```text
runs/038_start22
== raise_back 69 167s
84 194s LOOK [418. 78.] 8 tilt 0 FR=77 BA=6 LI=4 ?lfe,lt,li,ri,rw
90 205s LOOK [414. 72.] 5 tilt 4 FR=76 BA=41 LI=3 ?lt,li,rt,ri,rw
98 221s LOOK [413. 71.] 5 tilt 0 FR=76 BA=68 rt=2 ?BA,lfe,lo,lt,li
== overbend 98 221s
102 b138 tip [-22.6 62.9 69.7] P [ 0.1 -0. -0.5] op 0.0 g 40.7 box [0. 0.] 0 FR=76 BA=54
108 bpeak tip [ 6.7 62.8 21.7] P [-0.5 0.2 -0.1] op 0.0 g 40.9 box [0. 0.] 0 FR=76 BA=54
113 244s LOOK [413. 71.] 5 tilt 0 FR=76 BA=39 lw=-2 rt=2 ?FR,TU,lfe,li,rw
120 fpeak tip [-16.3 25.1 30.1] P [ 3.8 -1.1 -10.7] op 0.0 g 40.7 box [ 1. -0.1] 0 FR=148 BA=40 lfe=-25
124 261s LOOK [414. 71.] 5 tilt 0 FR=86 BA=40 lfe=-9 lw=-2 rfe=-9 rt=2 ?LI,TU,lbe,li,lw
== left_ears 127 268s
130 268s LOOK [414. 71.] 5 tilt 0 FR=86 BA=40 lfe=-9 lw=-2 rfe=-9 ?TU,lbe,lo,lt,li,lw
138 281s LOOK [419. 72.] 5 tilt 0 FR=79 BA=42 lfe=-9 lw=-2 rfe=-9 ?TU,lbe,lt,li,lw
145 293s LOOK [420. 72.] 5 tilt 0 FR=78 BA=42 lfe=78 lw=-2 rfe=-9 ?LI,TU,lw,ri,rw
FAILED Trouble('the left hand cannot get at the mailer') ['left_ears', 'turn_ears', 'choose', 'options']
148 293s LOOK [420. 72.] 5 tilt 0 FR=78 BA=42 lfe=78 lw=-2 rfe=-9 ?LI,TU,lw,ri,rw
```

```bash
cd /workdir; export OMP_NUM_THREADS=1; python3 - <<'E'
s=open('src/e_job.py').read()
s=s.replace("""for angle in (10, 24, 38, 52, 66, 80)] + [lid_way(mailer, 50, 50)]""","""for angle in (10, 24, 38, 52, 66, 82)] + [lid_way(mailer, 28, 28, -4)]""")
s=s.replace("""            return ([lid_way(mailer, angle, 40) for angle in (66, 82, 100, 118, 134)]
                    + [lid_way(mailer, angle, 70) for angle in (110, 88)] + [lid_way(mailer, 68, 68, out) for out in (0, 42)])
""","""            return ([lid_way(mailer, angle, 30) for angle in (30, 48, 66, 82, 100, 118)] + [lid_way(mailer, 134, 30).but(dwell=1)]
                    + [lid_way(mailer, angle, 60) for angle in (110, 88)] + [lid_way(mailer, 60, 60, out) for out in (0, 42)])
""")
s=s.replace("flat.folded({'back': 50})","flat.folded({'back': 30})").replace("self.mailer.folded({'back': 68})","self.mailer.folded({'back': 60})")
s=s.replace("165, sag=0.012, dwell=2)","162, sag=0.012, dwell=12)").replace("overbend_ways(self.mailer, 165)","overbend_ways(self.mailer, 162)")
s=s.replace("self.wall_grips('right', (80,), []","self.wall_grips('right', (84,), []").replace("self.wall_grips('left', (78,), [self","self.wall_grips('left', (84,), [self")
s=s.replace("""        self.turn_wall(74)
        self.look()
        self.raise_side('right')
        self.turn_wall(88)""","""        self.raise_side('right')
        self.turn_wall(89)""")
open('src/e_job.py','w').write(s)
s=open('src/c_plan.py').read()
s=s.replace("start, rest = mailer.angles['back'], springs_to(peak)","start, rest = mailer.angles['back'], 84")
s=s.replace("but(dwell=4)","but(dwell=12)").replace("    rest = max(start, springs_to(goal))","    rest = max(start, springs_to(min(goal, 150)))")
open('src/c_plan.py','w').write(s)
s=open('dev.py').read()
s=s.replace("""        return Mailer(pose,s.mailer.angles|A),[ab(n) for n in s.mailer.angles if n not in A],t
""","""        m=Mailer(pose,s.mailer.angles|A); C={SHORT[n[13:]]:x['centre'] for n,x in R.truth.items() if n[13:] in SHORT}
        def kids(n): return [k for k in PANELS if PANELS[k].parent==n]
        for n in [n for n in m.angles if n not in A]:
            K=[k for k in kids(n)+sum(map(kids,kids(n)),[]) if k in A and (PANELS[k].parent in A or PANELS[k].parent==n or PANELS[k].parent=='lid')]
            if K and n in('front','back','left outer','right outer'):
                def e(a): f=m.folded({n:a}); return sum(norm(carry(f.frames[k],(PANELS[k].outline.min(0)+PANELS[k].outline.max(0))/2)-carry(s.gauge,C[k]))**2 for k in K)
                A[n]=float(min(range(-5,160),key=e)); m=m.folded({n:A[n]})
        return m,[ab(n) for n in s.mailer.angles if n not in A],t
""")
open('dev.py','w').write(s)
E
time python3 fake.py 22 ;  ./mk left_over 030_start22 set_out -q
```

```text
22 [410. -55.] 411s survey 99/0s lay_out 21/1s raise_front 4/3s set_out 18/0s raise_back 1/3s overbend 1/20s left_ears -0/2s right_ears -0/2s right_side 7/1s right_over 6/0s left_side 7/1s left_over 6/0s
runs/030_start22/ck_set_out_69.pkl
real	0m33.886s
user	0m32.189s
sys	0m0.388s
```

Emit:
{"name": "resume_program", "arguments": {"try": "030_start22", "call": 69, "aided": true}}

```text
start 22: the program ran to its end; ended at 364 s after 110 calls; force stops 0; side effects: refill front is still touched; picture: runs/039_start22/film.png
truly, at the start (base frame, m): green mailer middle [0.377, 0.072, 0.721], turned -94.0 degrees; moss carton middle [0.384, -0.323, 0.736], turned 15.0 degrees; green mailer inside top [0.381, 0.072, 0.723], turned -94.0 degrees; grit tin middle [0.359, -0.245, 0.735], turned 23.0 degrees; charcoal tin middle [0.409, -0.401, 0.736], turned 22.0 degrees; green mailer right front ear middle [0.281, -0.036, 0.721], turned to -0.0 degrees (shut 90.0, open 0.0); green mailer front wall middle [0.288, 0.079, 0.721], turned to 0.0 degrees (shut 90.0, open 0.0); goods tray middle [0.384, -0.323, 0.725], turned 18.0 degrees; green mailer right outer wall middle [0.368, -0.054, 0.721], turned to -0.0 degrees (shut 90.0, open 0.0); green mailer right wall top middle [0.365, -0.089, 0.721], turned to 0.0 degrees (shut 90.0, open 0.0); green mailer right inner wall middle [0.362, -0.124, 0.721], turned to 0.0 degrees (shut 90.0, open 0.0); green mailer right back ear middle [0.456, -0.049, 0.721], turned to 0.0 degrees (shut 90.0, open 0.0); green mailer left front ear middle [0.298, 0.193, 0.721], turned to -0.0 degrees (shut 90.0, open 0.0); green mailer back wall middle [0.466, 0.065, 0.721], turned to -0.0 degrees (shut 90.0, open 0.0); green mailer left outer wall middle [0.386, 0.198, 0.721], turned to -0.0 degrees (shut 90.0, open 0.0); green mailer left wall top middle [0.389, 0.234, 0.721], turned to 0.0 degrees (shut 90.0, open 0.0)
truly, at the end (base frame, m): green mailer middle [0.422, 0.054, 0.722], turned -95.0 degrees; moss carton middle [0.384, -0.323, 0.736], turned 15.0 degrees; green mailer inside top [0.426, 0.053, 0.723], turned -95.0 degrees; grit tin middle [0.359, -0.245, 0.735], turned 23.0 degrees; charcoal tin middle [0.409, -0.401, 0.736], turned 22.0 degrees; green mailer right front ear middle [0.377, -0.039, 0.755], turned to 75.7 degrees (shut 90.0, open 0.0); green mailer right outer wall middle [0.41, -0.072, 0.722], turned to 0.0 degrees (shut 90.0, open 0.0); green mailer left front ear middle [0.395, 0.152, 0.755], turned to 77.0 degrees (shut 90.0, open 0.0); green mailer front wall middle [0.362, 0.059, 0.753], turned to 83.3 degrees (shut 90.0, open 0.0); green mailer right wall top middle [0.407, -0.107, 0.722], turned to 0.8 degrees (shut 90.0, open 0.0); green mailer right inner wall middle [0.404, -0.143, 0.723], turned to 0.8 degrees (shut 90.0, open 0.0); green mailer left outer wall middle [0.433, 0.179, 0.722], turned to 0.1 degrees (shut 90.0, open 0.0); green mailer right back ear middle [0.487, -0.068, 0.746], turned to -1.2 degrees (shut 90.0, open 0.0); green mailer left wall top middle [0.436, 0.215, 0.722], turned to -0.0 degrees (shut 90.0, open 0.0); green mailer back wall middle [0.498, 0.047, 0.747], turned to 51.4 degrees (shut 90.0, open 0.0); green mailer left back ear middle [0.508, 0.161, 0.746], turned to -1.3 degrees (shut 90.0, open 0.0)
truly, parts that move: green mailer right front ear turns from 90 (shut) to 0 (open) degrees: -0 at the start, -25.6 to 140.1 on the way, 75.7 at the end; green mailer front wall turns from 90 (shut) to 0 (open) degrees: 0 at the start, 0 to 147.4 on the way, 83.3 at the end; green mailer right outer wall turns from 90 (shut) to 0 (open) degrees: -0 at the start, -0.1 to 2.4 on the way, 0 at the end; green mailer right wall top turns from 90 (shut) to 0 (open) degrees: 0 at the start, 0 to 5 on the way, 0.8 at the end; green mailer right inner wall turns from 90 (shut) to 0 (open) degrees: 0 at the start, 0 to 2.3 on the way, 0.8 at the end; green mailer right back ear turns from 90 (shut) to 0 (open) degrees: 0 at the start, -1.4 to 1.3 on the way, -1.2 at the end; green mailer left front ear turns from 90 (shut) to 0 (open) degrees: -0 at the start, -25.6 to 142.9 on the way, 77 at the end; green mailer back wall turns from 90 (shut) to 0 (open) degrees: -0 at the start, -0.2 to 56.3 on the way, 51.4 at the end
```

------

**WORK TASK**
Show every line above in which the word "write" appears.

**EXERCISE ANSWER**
open('src/e_job.py','w').write(s)
open('src/c_plan.py','w').write(s)
open('dev.py','w').write(s)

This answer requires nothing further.